Chaque paragraphe parle des humains, à la première personne (nous) ou à la troisième personne (ceux) – en lien avec Création (paragraphes I et II), avec le Souffle (paragraphe III) et avec Dieu (paragraphe IV). On remarque une structure [a-b-a’] aux v. 18-25, qui se superpose aux paragraphes I et II, où la caractérisation de Création est insérée dans celle de nous[6].

1.1 Quelques problèmes du texte : indéterminations, contrastes, contradictions

Il est toujours intéressant d’observer les points de tension, voire les incohérences d’un discours.

On repère en Rm 8 de nombreuses indéterminations (voir aussi Hunt, Horrell et Southgate 2008, 557-560). La première n’est pas la moindre : l’ellipse narrative des v. 20-21. En quoi consiste la vanité ? (Y a-t-il référence ici à Qohélet ?) En quoi consiste l’esclavage de la corruption qui lui semble lié ? Qui donc a soumis Création à la vanité ? L’hypothèse la plus probable demeure Dieu, à cause de la mention de l’espérance dans la suite de l’énoncé. Pourtant, on a aussi évoqué Adam[7], Satan et, pourquoi pas, l’Empire romain[8]. Comme on le voit, l’indétermination conduit à poser la question : à quelle trame narrative fait-on allusion ? Plusieurs commentateurs ont recours à un réflexe intertextuel ou intratextuel pour combler le vide narratif :

  • Gn 3,17-19 : la malédiction du sol, opérée par Dieu à la suite de la désobéissance d’Adam et Ève — ou plutôt, constatée par lui[9] (Byrne 1996, 256-258 ; Wolter 2014, 510-511) ;

  • Rm 1,18-32 : Rm 8 constitue une sorte d’anti-Rm 1, puisque la vanité et la corruptibilité qui marquaient le corps des humains qui refusaient de glorifier Dieu (selon Rm 1)… seront remplacées par la gloire, l’éclat même de Dieu[10] (selon Rm 8 ; voir Gignac 2014, 317-318 ; Hunt, Horrell et Southgate 2008, 559, 562-563).

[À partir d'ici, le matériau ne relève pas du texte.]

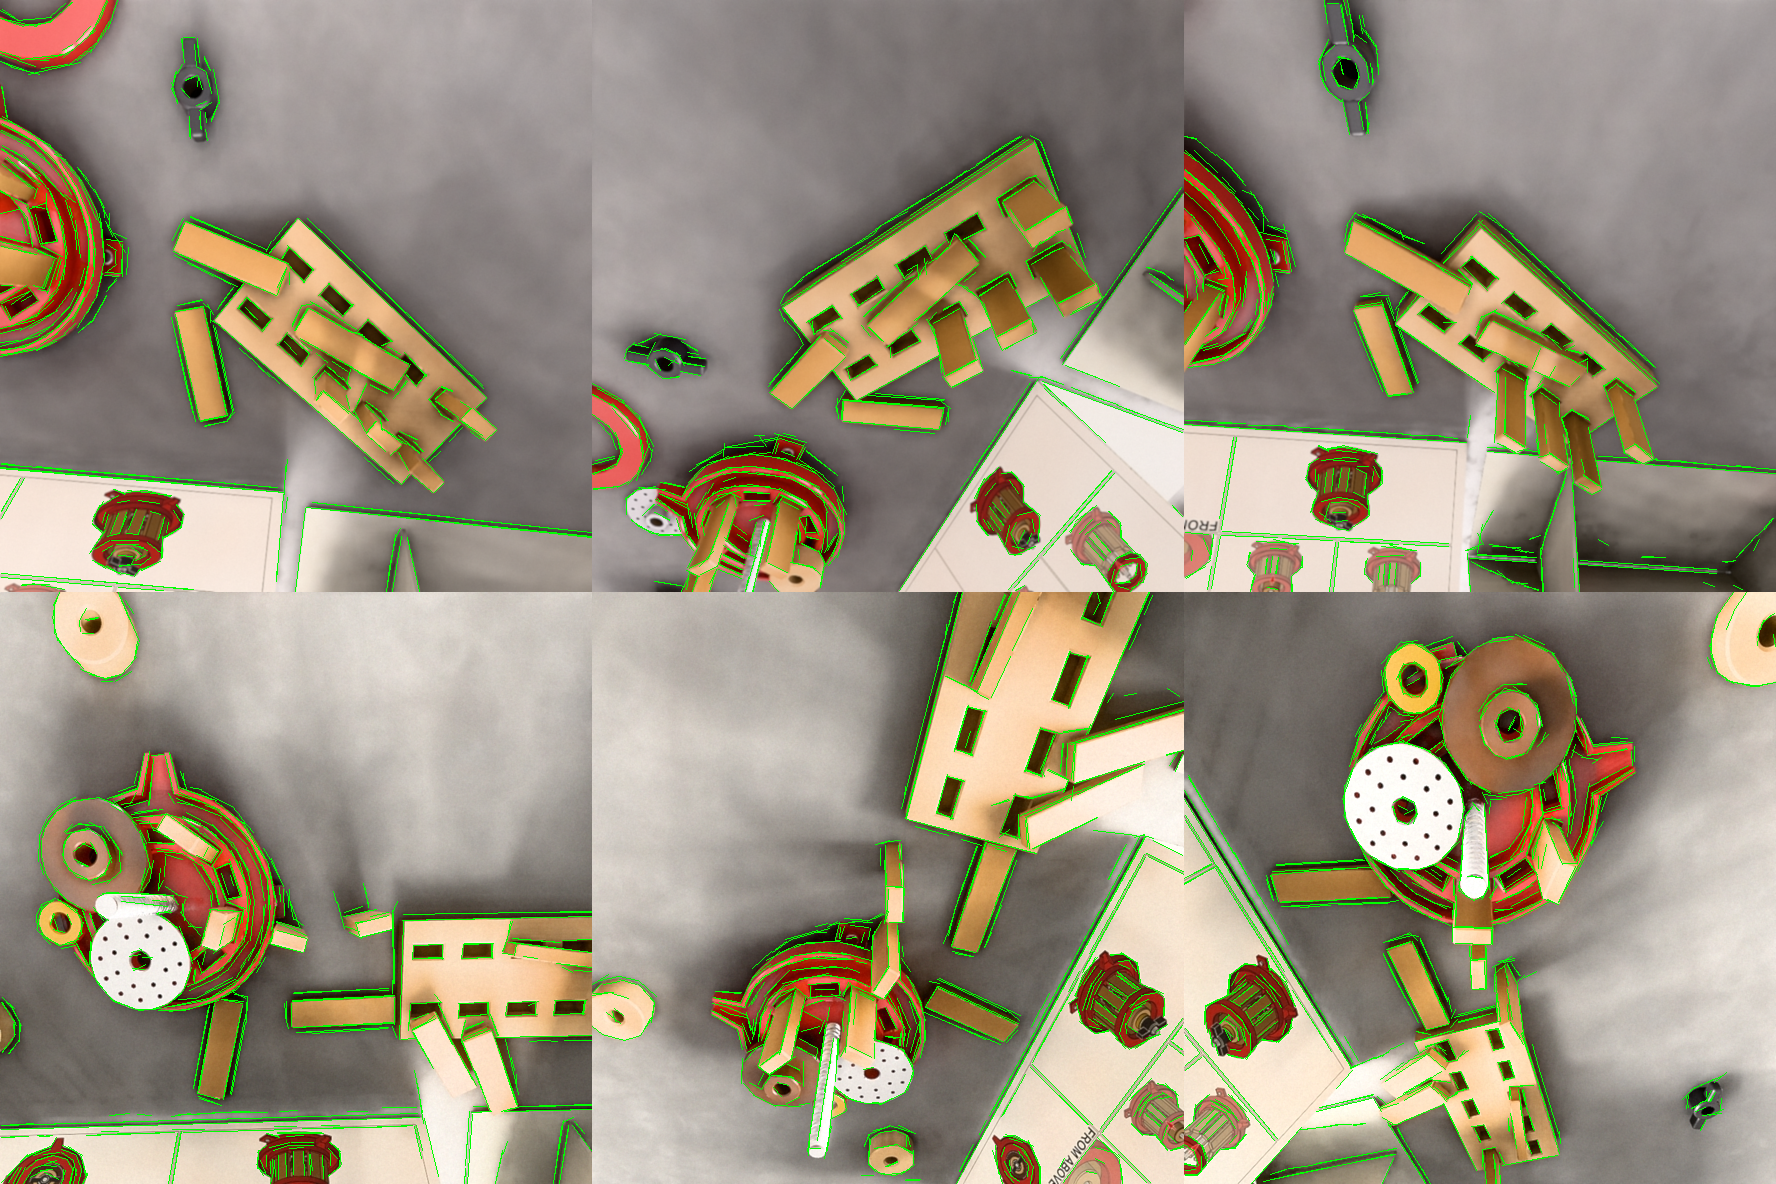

Autre indétermination, un peu plus loin, au v. 27 : qui est celui qui scrute les coeurs ? Et que dire de l’accumulation des passifs qui ne nomment pas l’agent des actions subies par Création ou par nous (et qu’on relie souvent à Dieu, un peu trop rapidement, sous l’appellation « passifs divins[11] »)… On le constate, la principale indétermination, dans le triangle relationnel « Humains – Création – Dieu » est le pôle divin. Le texte balbutie et hésite à nommer Dieu… Pourquoi cette réticence[12] ?

On retrouve aussi dans notre texte des contrastes et des contradictions. Les souffrances des humains et de Création s’opposent à la gloire ; de même, l’esclavage de la corruption s’oppose à la liberté de la gloire. Mais justement : la gloire est considérée au v. 30 comme passée, acquise, tandis qu’elle est envisagée au futur aux versets 18 et 21. Par ailleurs, que peut bien signifier l’expression « nous fûmes sauvés en espérance » (v. 24) ? Une action passée virtuelle ? Ou non encore actualisée ? Si on ne recourt pas trop vite au fameux « déjà là / pas encore », on frôle ici l’oxymore. Enfin, au v. 19, notons ce joli pléonasme qui élève à la puissance deux (comme on dit en mathématiques) l’attente vécue par Création — j’y reviens à l’instant.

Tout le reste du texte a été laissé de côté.